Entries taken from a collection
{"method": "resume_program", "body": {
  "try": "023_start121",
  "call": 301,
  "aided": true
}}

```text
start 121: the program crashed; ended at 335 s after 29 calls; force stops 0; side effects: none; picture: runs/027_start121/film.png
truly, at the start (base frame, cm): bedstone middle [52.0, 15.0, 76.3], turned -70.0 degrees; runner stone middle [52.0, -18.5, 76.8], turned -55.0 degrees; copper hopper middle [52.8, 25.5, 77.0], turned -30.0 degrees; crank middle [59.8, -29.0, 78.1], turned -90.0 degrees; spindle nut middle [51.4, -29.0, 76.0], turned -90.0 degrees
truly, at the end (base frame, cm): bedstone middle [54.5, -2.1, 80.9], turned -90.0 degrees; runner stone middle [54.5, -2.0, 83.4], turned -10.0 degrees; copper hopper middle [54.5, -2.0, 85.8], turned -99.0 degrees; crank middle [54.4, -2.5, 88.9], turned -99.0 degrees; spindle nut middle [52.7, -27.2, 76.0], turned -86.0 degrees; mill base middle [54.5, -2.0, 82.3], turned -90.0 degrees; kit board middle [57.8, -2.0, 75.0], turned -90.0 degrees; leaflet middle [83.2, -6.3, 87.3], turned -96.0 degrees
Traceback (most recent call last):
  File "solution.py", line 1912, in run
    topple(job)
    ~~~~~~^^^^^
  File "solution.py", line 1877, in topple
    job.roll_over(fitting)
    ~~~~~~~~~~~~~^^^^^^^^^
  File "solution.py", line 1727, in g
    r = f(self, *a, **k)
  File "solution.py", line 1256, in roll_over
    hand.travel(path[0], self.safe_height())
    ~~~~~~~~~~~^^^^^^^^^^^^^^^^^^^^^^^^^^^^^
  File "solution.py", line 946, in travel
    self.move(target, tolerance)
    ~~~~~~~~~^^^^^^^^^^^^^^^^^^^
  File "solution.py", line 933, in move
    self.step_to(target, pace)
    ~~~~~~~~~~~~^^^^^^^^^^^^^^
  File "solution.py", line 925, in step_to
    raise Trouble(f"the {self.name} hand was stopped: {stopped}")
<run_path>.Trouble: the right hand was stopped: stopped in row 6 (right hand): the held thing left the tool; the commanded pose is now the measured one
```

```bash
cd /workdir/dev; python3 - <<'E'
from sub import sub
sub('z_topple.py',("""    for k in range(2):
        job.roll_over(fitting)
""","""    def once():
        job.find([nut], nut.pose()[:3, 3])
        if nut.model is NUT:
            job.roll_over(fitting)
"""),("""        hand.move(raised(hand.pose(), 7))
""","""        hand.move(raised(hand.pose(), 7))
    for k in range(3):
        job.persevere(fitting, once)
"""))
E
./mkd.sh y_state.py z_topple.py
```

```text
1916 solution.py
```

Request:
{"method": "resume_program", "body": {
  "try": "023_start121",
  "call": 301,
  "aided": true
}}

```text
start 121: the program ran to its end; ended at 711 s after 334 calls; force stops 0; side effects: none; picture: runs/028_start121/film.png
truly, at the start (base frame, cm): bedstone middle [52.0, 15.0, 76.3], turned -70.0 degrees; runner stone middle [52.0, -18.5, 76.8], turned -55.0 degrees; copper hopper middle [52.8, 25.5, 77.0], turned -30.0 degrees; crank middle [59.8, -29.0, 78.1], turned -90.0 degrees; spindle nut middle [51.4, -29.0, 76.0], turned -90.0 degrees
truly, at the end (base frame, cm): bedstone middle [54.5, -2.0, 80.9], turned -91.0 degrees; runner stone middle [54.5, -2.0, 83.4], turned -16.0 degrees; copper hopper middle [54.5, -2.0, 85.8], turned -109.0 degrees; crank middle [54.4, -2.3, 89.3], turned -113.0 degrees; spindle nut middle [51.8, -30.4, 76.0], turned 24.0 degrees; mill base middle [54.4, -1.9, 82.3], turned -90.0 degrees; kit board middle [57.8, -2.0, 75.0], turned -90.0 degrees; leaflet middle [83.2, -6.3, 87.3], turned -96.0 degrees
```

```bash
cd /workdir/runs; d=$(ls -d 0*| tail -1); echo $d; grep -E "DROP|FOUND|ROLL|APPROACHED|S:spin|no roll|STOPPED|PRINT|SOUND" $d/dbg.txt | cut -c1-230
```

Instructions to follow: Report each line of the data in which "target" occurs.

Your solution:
    self.move(target, tolerance)
    self.step_to(target, pace)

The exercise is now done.